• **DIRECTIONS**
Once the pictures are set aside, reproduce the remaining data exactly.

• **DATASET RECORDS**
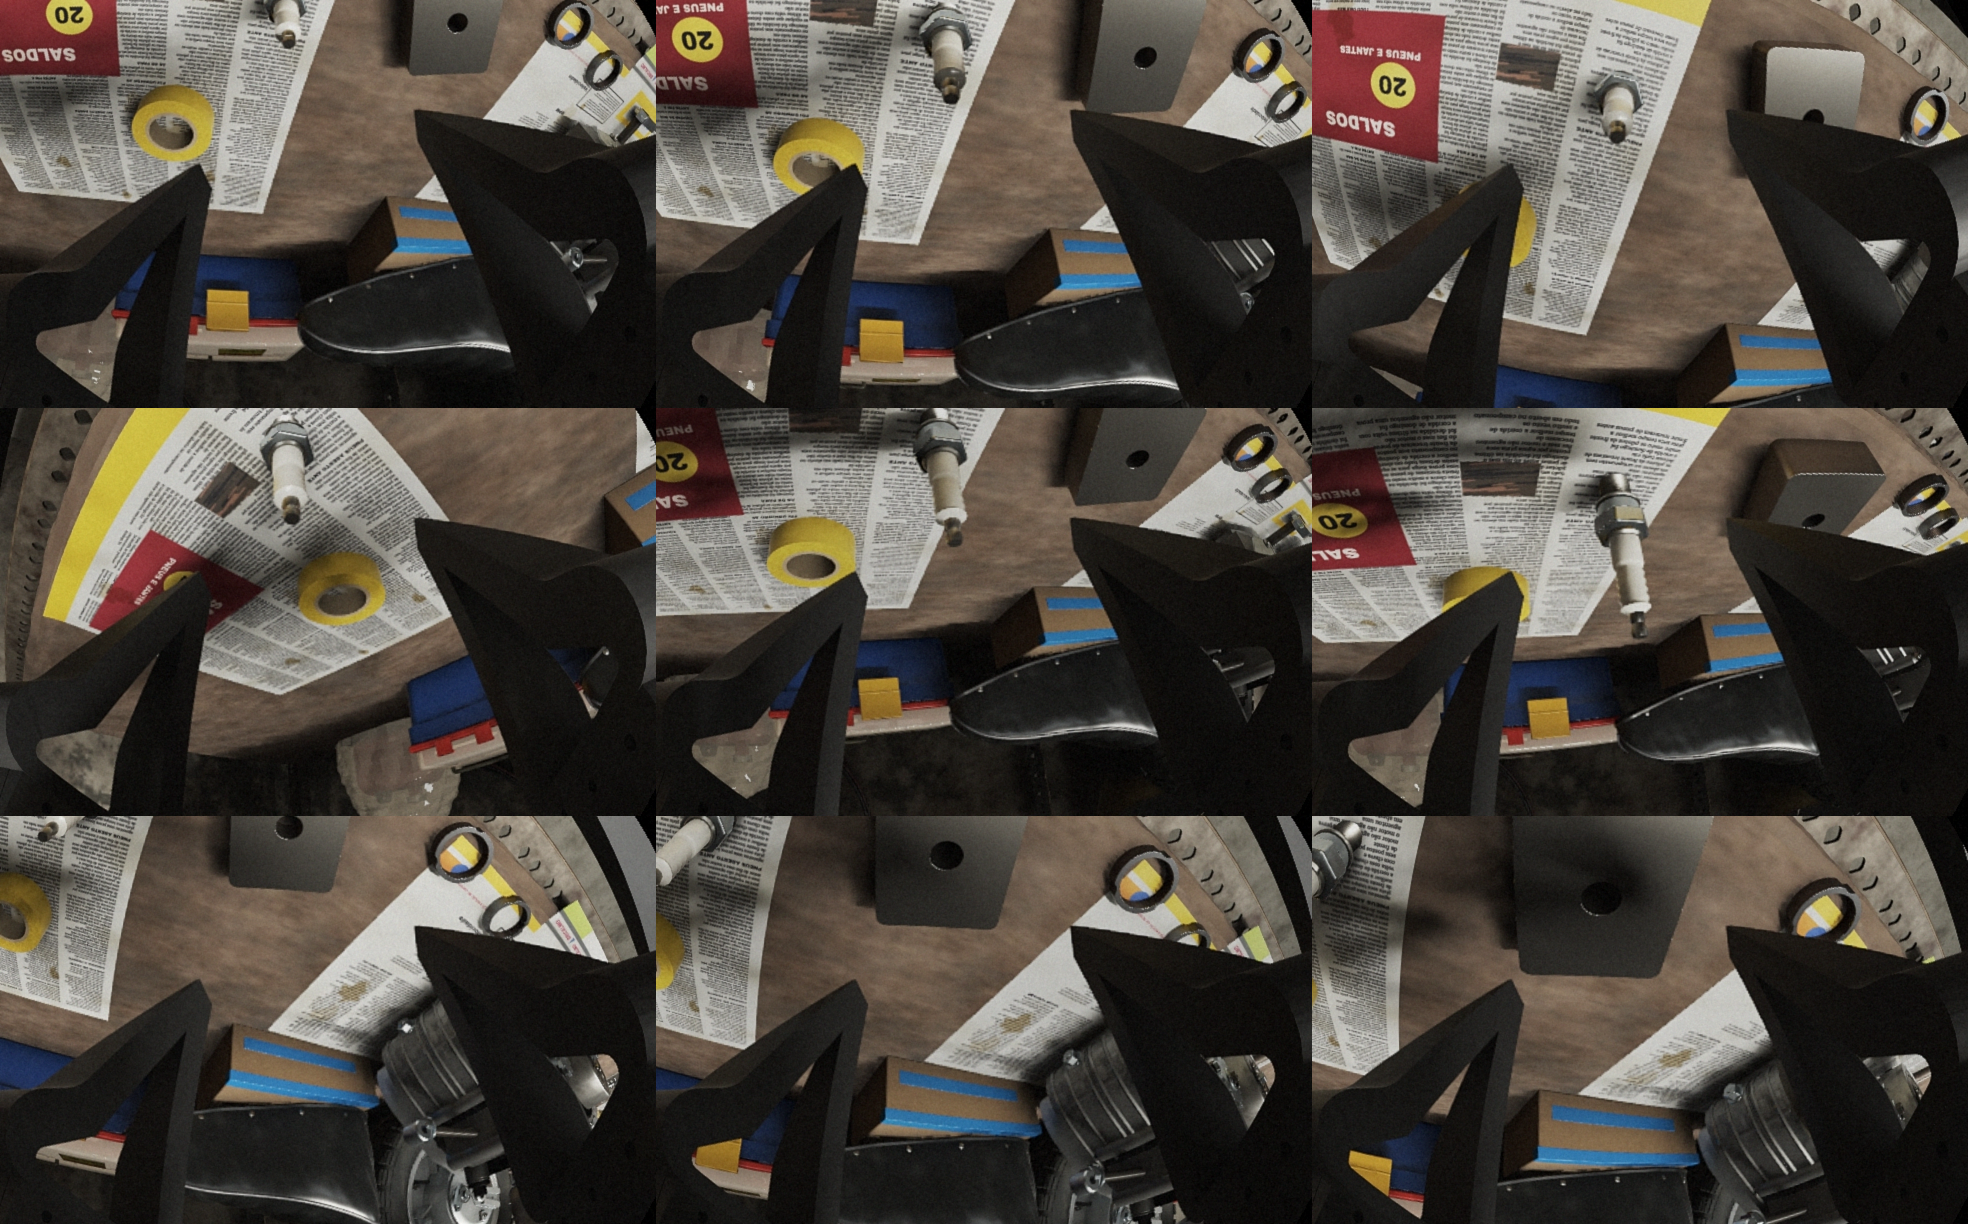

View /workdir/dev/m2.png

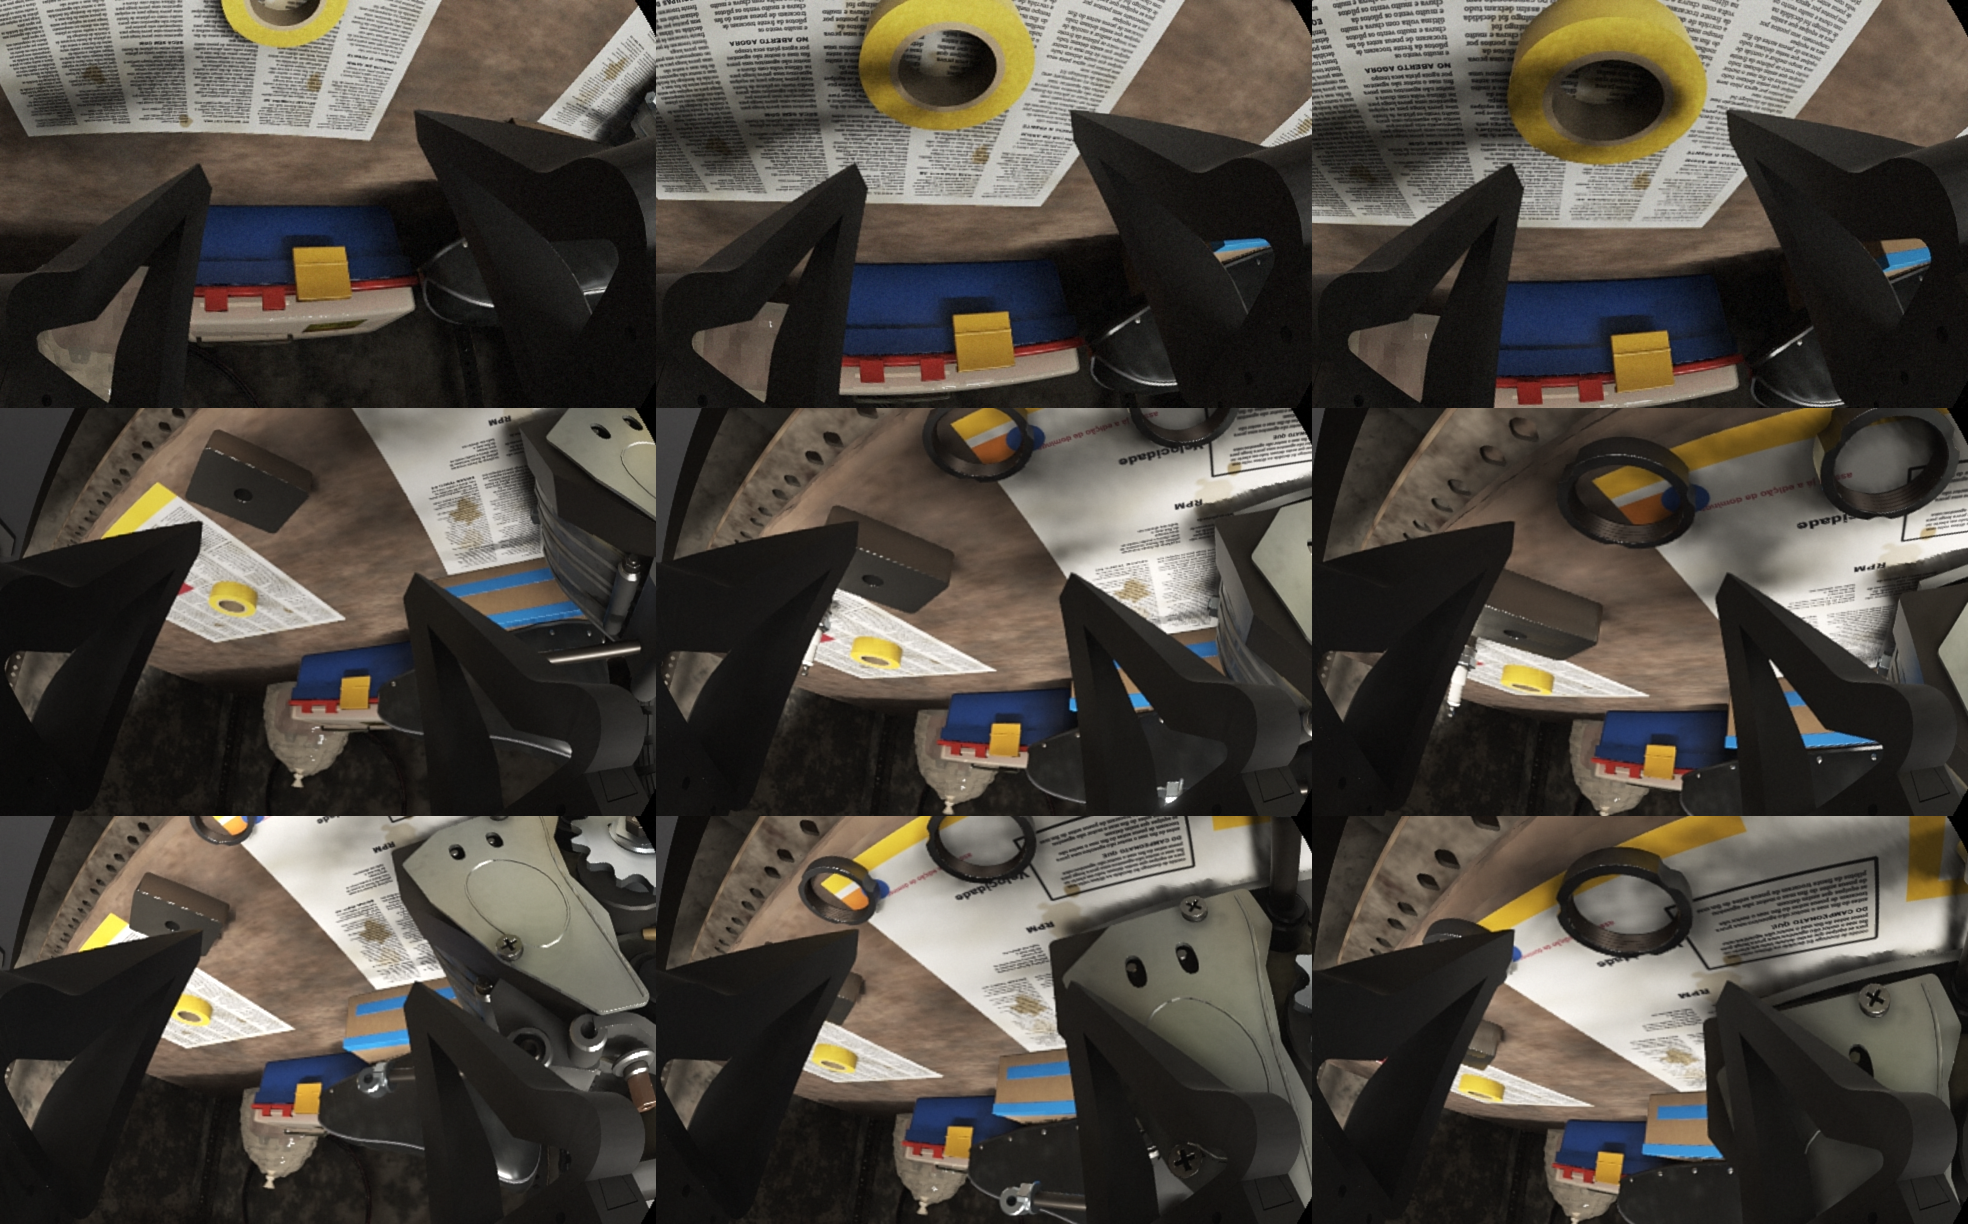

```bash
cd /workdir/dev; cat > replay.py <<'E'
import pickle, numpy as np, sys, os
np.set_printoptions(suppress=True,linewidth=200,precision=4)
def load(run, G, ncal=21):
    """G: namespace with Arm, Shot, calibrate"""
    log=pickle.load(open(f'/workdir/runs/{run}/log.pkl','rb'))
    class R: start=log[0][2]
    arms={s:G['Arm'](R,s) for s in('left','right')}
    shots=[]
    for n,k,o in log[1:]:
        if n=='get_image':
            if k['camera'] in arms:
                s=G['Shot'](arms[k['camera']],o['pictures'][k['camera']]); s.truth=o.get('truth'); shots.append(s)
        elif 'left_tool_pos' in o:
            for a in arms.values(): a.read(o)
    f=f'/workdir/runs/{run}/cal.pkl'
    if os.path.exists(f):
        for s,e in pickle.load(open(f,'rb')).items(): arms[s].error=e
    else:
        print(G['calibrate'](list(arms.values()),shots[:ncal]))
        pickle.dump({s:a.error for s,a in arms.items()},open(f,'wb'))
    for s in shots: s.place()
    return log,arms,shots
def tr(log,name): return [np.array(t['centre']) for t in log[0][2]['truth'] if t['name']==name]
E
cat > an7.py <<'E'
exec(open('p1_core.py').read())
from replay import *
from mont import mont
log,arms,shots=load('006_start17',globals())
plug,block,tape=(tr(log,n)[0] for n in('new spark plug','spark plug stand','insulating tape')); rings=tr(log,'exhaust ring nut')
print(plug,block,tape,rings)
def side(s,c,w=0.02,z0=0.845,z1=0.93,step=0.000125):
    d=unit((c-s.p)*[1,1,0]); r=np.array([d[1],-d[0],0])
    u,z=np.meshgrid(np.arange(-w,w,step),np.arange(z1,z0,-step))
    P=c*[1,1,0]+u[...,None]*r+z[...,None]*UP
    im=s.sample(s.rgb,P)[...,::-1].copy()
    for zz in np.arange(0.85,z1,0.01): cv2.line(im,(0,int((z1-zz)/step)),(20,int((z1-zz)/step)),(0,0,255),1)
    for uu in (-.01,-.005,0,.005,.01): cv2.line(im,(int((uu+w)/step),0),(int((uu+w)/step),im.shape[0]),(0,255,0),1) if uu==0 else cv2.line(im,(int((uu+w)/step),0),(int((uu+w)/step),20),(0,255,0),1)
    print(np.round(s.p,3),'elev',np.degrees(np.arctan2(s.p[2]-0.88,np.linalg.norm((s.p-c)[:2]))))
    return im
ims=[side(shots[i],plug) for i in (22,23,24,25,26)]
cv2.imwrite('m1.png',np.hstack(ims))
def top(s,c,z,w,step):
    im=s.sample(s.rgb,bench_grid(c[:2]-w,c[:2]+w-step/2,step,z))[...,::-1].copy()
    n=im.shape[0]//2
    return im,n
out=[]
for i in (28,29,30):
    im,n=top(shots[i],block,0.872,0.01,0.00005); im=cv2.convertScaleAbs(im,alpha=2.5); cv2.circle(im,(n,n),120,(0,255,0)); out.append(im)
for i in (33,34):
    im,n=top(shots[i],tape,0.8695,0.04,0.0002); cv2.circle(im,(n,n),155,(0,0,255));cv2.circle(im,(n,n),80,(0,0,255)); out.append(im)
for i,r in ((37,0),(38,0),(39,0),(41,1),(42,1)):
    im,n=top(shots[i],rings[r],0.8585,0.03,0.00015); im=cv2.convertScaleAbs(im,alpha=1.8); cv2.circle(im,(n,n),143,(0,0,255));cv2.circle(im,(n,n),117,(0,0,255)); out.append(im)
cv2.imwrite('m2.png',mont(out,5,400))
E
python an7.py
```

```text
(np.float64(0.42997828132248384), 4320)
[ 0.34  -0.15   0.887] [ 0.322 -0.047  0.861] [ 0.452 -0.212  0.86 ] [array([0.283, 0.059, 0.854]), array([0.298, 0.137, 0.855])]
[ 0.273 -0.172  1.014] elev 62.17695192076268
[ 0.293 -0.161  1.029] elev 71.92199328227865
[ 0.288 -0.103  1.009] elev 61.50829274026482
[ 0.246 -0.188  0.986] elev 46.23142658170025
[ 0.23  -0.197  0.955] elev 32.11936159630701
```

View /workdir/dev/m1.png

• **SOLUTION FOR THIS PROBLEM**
View /workdir/dev/m2.png


```bash
cd /workdir/dev; cat > replay.py <<'E'
import pickle, numpy as np, sys, os
np.set_printoptions(suppress=True,linewidth=200,precision=4)
def load(run, G, ncal=21):
    """G: namespace with Arm, Shot, calibrate"""
    log=pickle.load(open(f'/workdir/runs/{run}/log.pkl','rb'))
    class R: start=log[0][2]
    arms={s:G['Arm'](R,s) for s in('left','right')}
    shots=[]
    for n,k,o in log[1:]:
        if n=='get_image':
            if k['camera'] in arms:
                s=G['Shot'](arms[k['camera']],o['pictures'][k['camera']]); s.truth=o.get('truth'); shots.append(s)
        elif 'left_tool_pos' in o:
            for a in arms.values(): a.read(o)
    f=f'/workdir/runs/{run}/cal.pkl'
    if os.path.exists(f):
        for s,e in pickle.load(open(f,'rb')).items(): arms[s].error=e
    else:
        print(G['calibrate'](list(arms.values()),shots[:ncal]))
        pickle.dump({s:a.error for s,a in arms.items()},open(f,'wb'))
    for s in shots: s.place()
    return log,arms,shots
def tr(log,name): return [np.array(t['centre']) for t in log[0][2]['truth'] if t['name']==name]
E
cat > an7.py <<'E'
exec(open('p1_core.py').read())
from replay import *
from mont import mont
log,arms,shots=load('006_start17',globals())
plug,block,tape=(tr(log,n)[0] for n in('new spark plug','spark plug stand','insulating tape')); rings=tr(log,'exhaust ring nut')
print(plug,block,tape,rings)
def side(s,c,w=0.02,z0=0.845,z1=0.93,step=0.000125):
    d=unit((c-s.p)*[1,1,0]); r=np.array([d[1],-d[0],0])
    u,z=np.meshgrid(np.arange(-w,w,step),np.arange(z1,z0,-step))
    P=c*[1,1,0]+u[...,None]*r+z[...,None]*UP
    im=s.sample(s.rgb,P)[...,::-1].copy()
    for zz in np.arange(0.85,z1,0.01): cv2.line(im,(0,int((z1-zz)/step)),(20,int((z1-zz)/step)),(0,0,255),1)
    for uu in (-.01,-.005,0,.005,.01): cv2.line(im,(int((uu+w)/step),0),(int((uu+w)/step),im.shape[0]),(0,255,0),1) if uu==0 else cv2.line(im,(int((uu+w)/step),0),(int((uu+w)/step),20),(0,255,0),1)
    print(np.round(s.p,3),'elev',np.degrees(np.arctan2(s.p[2]-0.88,np.linalg.norm((s.p-c)[:2]))))
    return im
ims=[side(shots[i],plug) for i in (22,23,24,25,26)]
cv2.imwrite('m1.png',np.hstack(ims))
def top(s,c,z,w,step):
    im=s.sample(s.rgb,bench_grid(c[:2]-w,c[:2]+w-step/2,step,z))[...,::-1].copy()
    n=im.shape[0]//2
    return im,n
out=[]
for i in (28,29,30):
    im,n=top(shots[i],block,0.872,0.01,0.00005); im=cv2.convertScaleAbs(im,alpha=2.5); cv2.circle(im,(n,n),120,(0,255,0)); out.append(im)
for i in (33,34):
    im,n=top(shots[i],tape,0.8695,0.04,0.0002); cv2.circle(im,(n,n),155,(0,0,255));cv2.circle(im,(n,n),80,(0,0,255)); out.append(im)
for i,r in ((37,0),(38,0),(39,0),(41,1),(42,1)):
    im,n=top(shots[i],rings[r],0.8585,0.03,0.00015); im=cv2.convertScaleAbs(im,alpha=1.8); cv2.circle(im,(n,n),143,(0,0,255));cv2.circle(im,(n,n),117,(0,0,255)); out.append(im)
cv2.imwrite('m2.png',mont(out,5,400))
E
python an7.py
```

```text
(np.float64(0.42997828132248384), 4320)
[ 0.34  -0.15   0.887] [ 0.322 -0.047  0.861] [ 0.452 -0.212  0.86 ] [array([0.283, 0.059, 0.854]), array([0.298, 0.137, 0.855])]
[ 0.273 -0.172  1.014] elev 62.17695192076268
[ 0.293 -0.161  1.029] elev 71.92199328227865
[ 0.288 -0.103  1.009] elev 61.50829274026482
[ 0.246 -0.188  0.986] elev 46.23142658170025
[ 0.23  -0.197  0.955] elev 32.11936159630701
```

View /workdir/dev/m1.png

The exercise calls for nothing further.